According to a report released by a watchdog group, between 2003 and 2015 the U.S. government conducted experiments in which scientists euthanized dogs and cats from overseas and fed their remains to laboratory cats for research.
The U.S. Department of Agriculture's lab in Maryland reportedly purchased 400 dogs from Colombia, Brazil and Vietnam and over 100 cats from China and Ethiopia for the research, according to NBC News, which added that not only were dog remains fed to cats but cat remains were injected into mice.
The watchdog group, the White Coat Waste Project (WCWP), gleaned its data from USDA research publications. The group’s report stated, "Some of these cats and dogs were purchased by the government from the same Asian meat markets that the U.S. Congress roundly condemned in a House Resolution" in 2018.

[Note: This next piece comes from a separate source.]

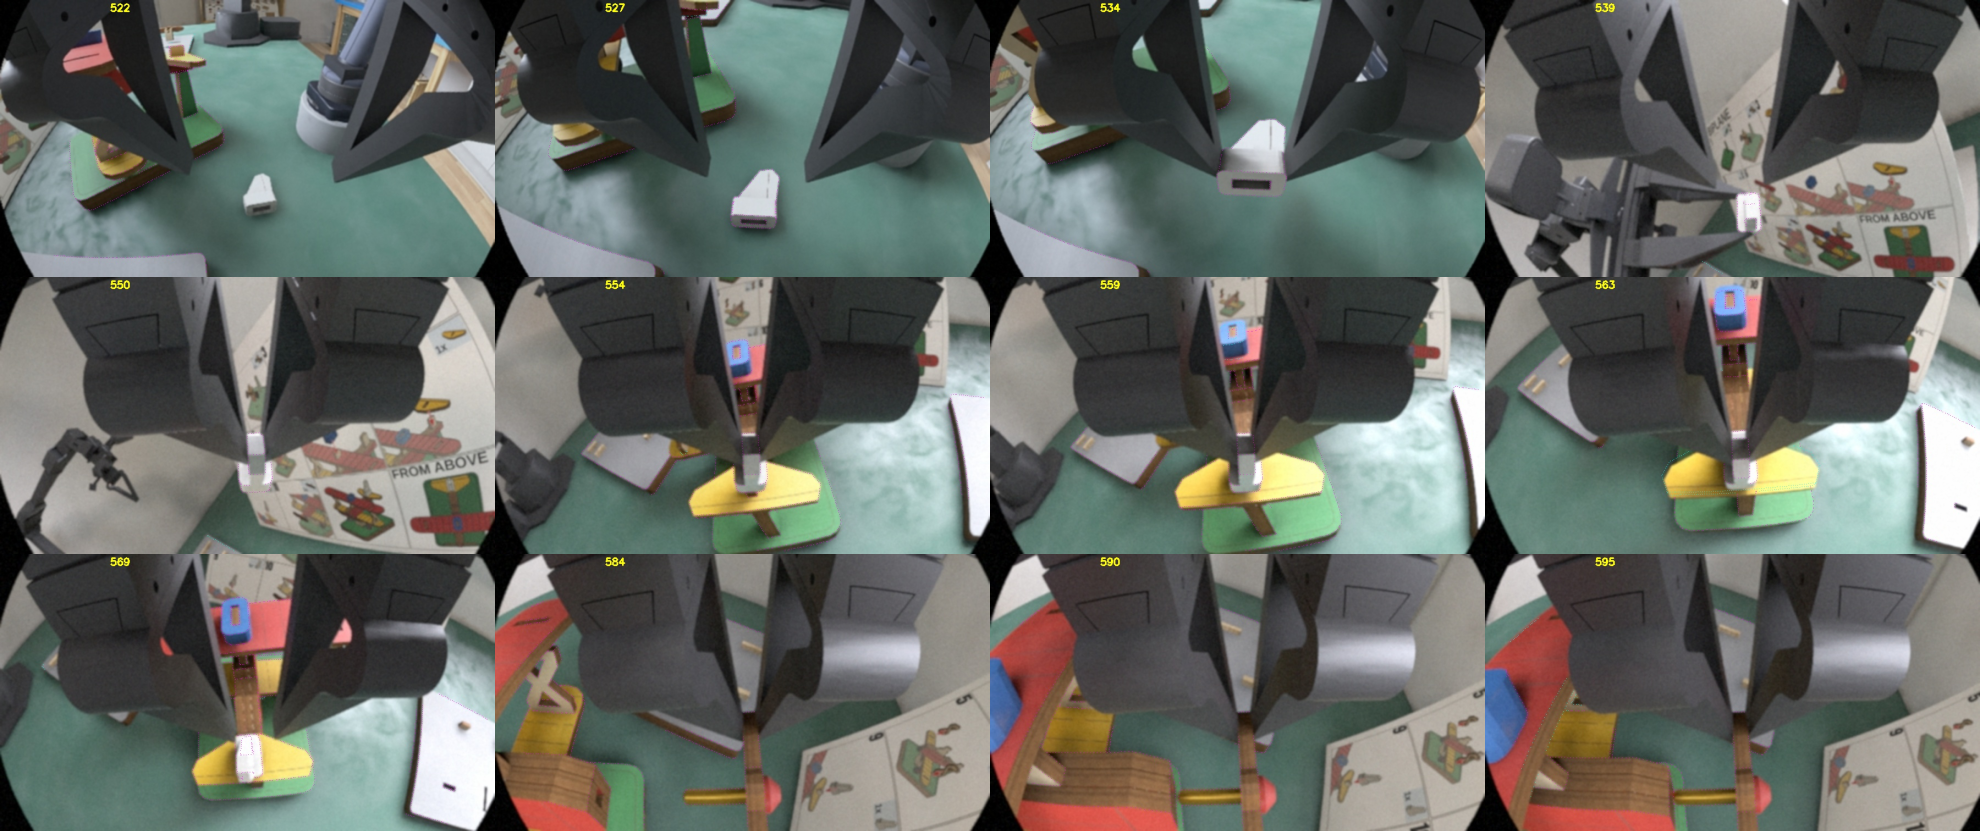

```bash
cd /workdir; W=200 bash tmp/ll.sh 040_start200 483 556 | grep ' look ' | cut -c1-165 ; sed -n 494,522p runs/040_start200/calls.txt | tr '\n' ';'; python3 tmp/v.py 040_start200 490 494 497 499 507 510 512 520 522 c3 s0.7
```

The USDA’s own reports said some of the experiments were intended to analyze forms of a parasite that causes toxoplasmosis. NBC News added, “The experiments were carried out at the USDA's Agricultural Research Service's Animal Parasitic Disease Laboratory in Beltsville, Md. The facility was already under fire from some lawmakers for killing cats intentionally infected with T. Gondii, the parasite that causes toxoplasmosis.”
Rep. Brian Mast (R-FL), who has cosponsored legislation called the Kittens in Traumatic Testing Ends Now — or KITTEN — Act, stated, "The details of these kitten experiments keep getting worse and they need to end now. The fact that the USDA has been rounding up pets and other innocent dogs and cats in foreign countries —including at Chinese meat markets condemned by Congress — killing them and feeding them to lab cats back here in the States is simply disgusting and unjustifiable."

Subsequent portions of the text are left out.